The OAIC has linked the prevalence of “source unknown” breaches to credential stuffing.  The so-called “Collection 1-5” dump of more than 100 billion global records on the dark web earlier this year is thought to have been a significant source of credential stuffing.

Australian Information Commissioner and Privacy Commissioner Angeline Falk said there was a clear need for people to use multi-factor authentication, avoid re-using credentials and check whether they had been compromised using a tool like https://haveibeenpwned.com/.

“The fact that there is a human factor involved in so many cases demonstrates the need for staff training to increase awareness of cyber risks and to take the necessary precautions,” Ms Falk said.

The most recent set of data breach statistics released by the OAIC show that a dip in notifications in the first three months of 2019 was only temporary.
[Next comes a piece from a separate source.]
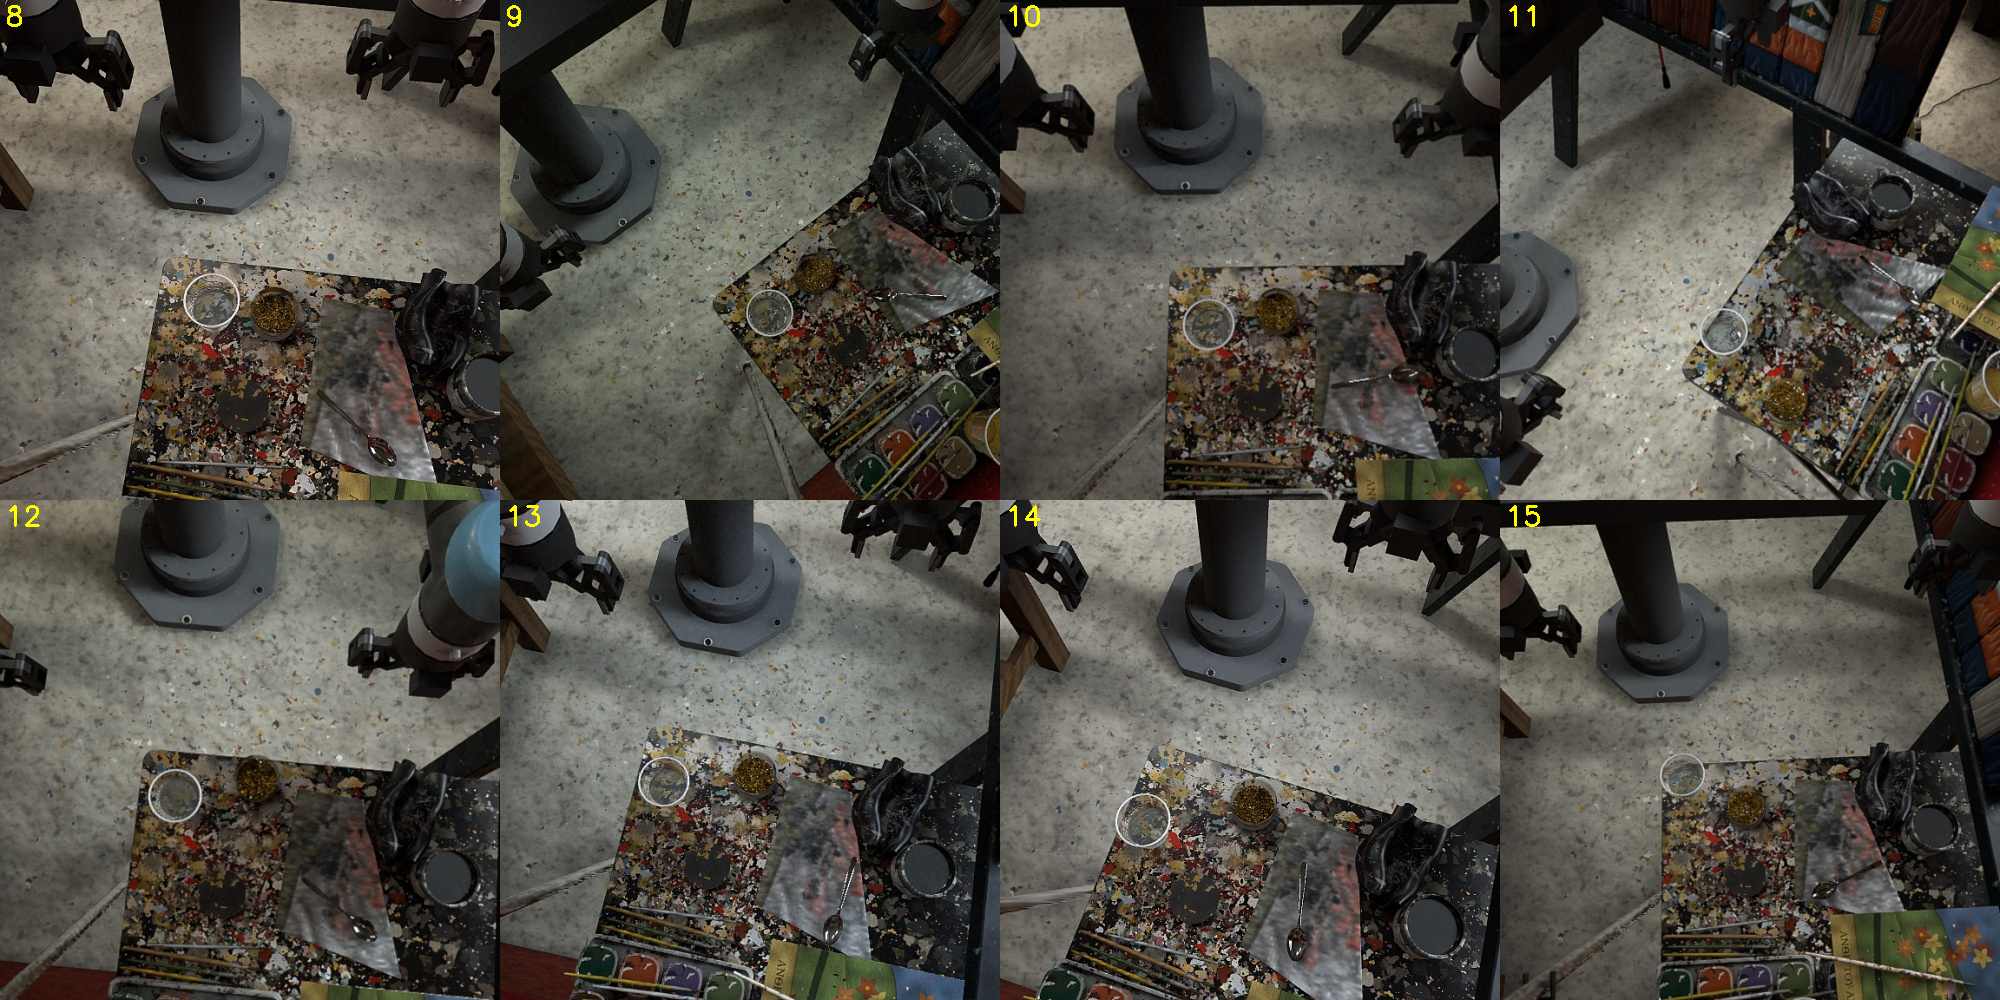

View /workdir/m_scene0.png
The Office of the Australian Information Commissioner reported 245 Notifiable Data Breach Scheme notifications between April 1 and June 30, equalling the tally from July to September of last year and trailing only the 262 breaches registered in the last three months of 2018 as the most prolific quarter.

The April-June figure was a 14 per cent increase on the 215 breaches recorded from January to the end of March.

Once again, malicious acts were the major source of breaches, with 62 per cent of notifications falling under that category.

Just four per cent of breaches were assessed as system error, while a further 34 per cent were attributed to human error – including, after a three-month hiatus, another breach relating to the largely obsolete fax machine!

Among other notable aspects of the April-June report:

  • There was a single breach affecting more than 10 million people worldwide.
  • The health sector finally has a challenger as the leading source of breaches, with financial services running a close second by five breaches. In four previous fully-completed quarters the gap had always been double figures, including a 31-breach difference in January-March.
  • Retail appears in the top-five sectors for breaches for the second successive quarter.

Notifiable Data Breaches Scheme statistics will now revert to six-monthly intervals, with the next report set to cover July-December and be released early in 2020.

Cannings Purple’s Director of Digital, Jamie Wilkinson says as well as multi-factor authentication, the other single most useful tool you can employ to limit the chance of being a victim of credential stuffing is to use a password manager. These platforms and apps make it easy to generate unique and secure passwords for each of your online accounts, meaning you never have to use the same password twice.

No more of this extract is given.